Thursday, May 3, 2007

Seeker II

I have to confess that I was one of those who, at an early age, suffered post-Easter hangovers after having attended my local Methodist church virtually every Sunday from the first few weeks of my life until the day I left for college. During my youth in the ever-so-polite 1950’s and 1960’s, Easter mysteriously followed the hosannas of Palm Sunday with few if any glimpses of the events in between, mostly implied from the empty tomb. In fact, it was that empty tomb that was central to my feelings about Easter – bolstered by the memories of the many rainy, sleeting Easter Sundays with a brisk wind from Lake Michigan piercing through my thin, new springtime dress, latticed hat, and lace gloves. It was all cold and empty with loud music, inexplicable reiterations of joy, and the dull ache from sugar on an empty stomach (from the poor beheaded chocolate bunnies I left in my Easter basket before rushing off to church).

Although I dropped in and out of church services in the years that followed, mostly for the music, my queasiness about Easter turned into a large stone planted squarely in front of the tomb. The stone had begun to edge across the entrance back in elementary school when the wife of the new director of Christian Education informed my brother and me that our best friends, brother and sister from a Jewish family, were destined for hell; it edged further during the pastoral prayers of sermon length that prayed for victory in war; and it finally rolled all the way shut from years of academic study of history, anthropology, and law. God, in my mind, was always present, but that Jesus dude was… well, totally beyond my comprehension. He was a man and, like my brother, the only Son, and, while he may have been a very nice guy, helpful to many (though not so nice to his mother, sometimes), he just wasn’t someone I could embrace as my Friend.

How I eventually came to find Him through the Eucharist is a story I may tell someday. For now, let me share something that is very dear to me, a passage from Kathleen Norris’s book Dakota. It vividly describes what I experienced when I first worked up the courage to return to churchgoing after years of absence:

“When some ten years later I began going to church again because I felt I needed to, I wasn’t prepared for the pain. The services felt like word bombardment – agony for a poet – and often exhausted me so much I’d have to sleep for three or more hours afterward. Doctrinal language slammed many a door in my face, and I became frustrated when I couldn’t glimpse the Word behind the words. Ironically, it was the language about Jesus Christ, meant to be most inviting, that made me feel most left out. Sometimes I’d give up, deciding that I just wasn’t religious. This elicited an interesting comment from a pastor friend who said, ‘I don’t know too many people who are so serious about religion that they can’t even go to church.’”
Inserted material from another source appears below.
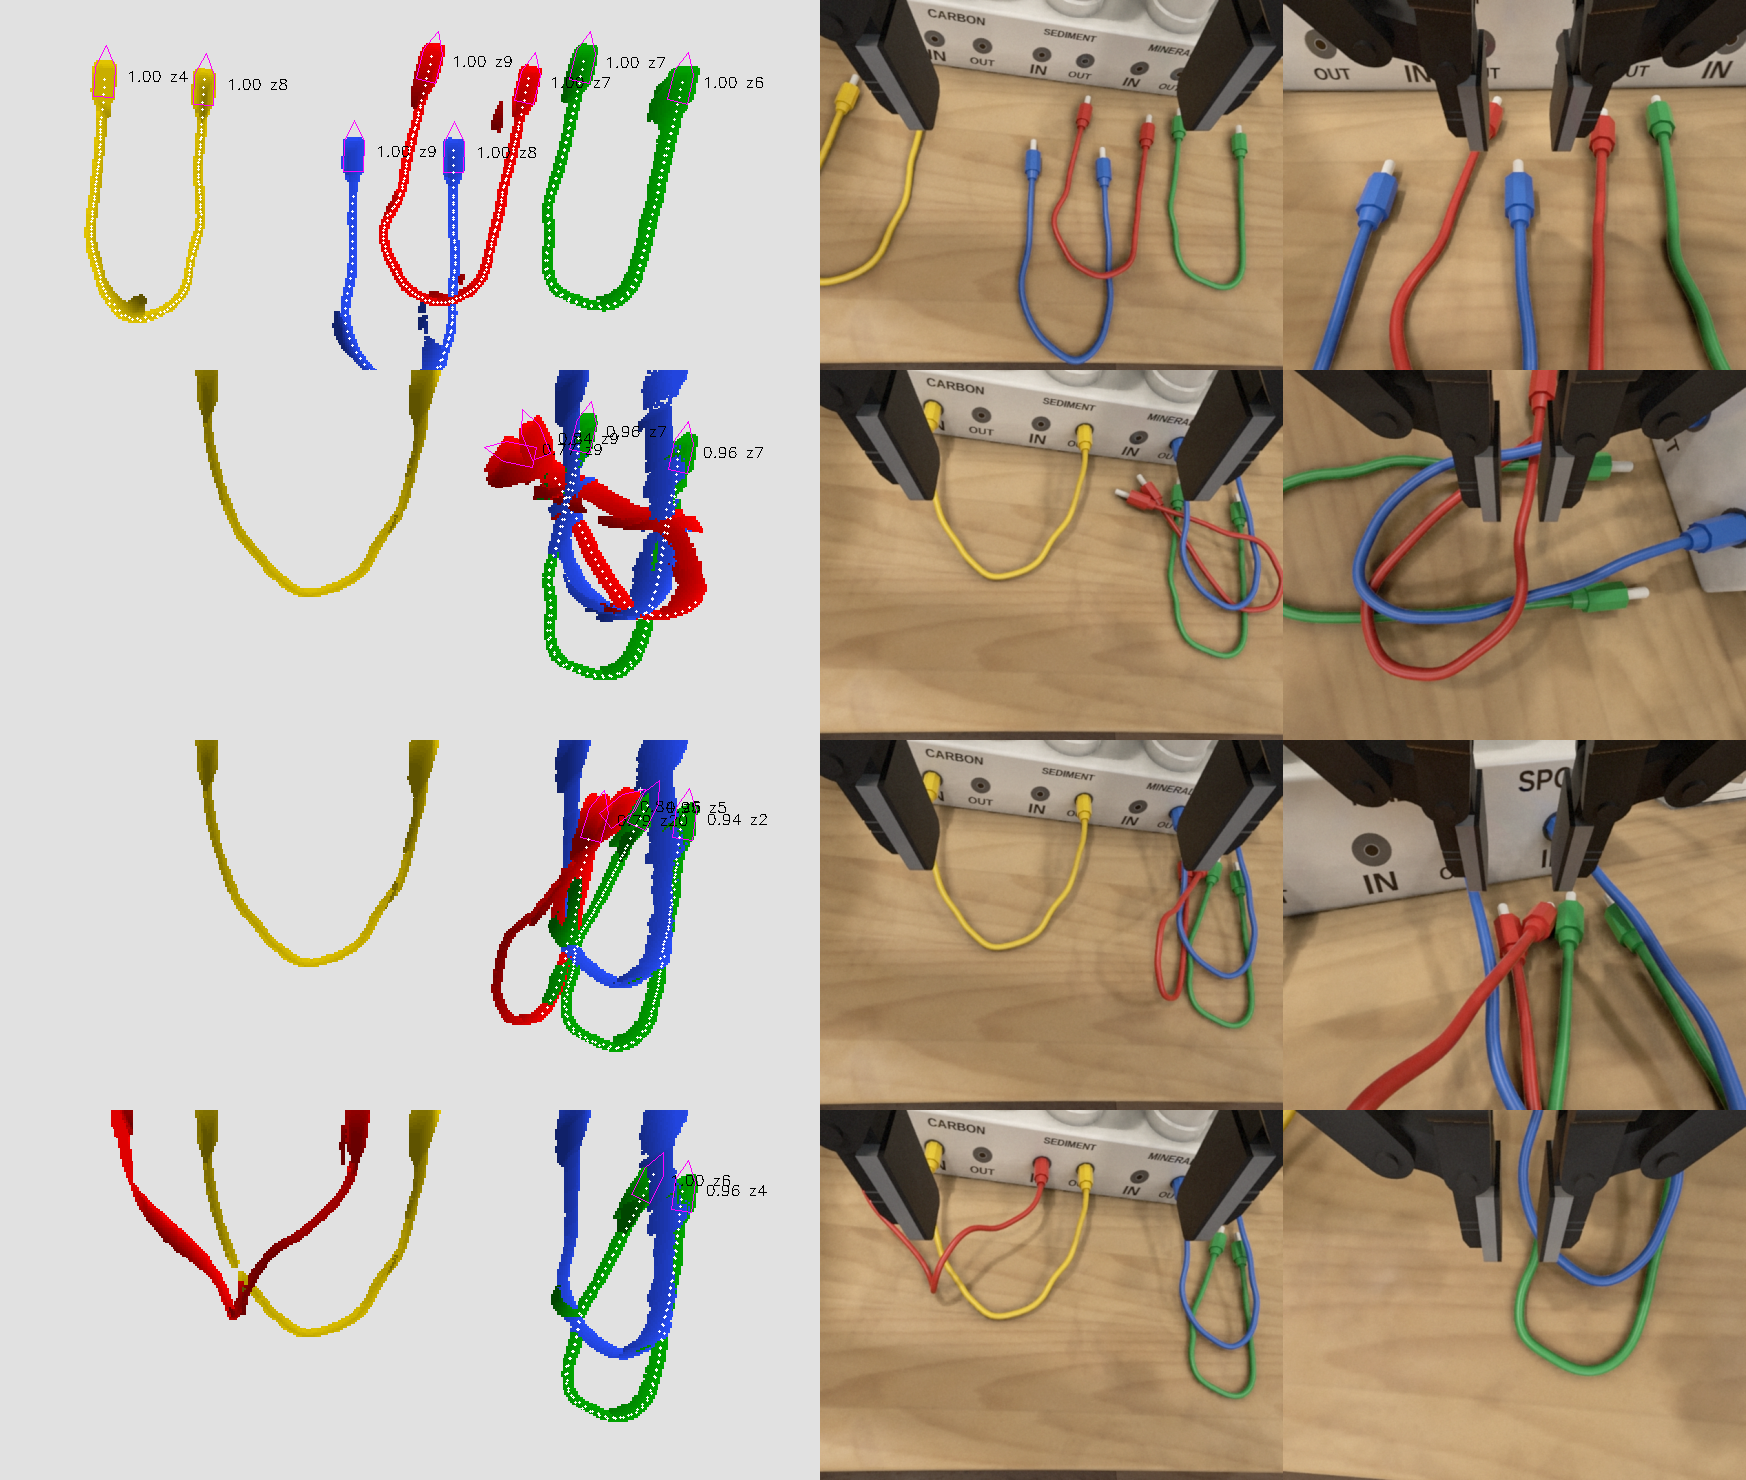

“Even as I exemplified the pain and anger of a feminist looking warily at a religion that has so often used a male savior to keep women in their place, I was drawn to the strong old women in the congregation. Their well-worn Bibles said to me, ‘there is more here than you know,’ and made me take more seriously the religion that caused by grandmother Totten’s Bible to be so well used that its spine broke. I also began, slowly, to make sense of our gathering together on Sunday morning, recognizing, however dimly, that church is to be participated in, not consumed. The point is not what one gets out of it, but the worship of God; the service takes place both because of and despite the needs, strengths, and frailties of the people present. How else could it be? Now, on the occasions when I am able to actually worship in church, I am deeply grateful.”

-- Kathleen Norris, Dakota: A Spiritual Geography
(Boston: Houghton Mifflin, 1993) (pp. 94-95)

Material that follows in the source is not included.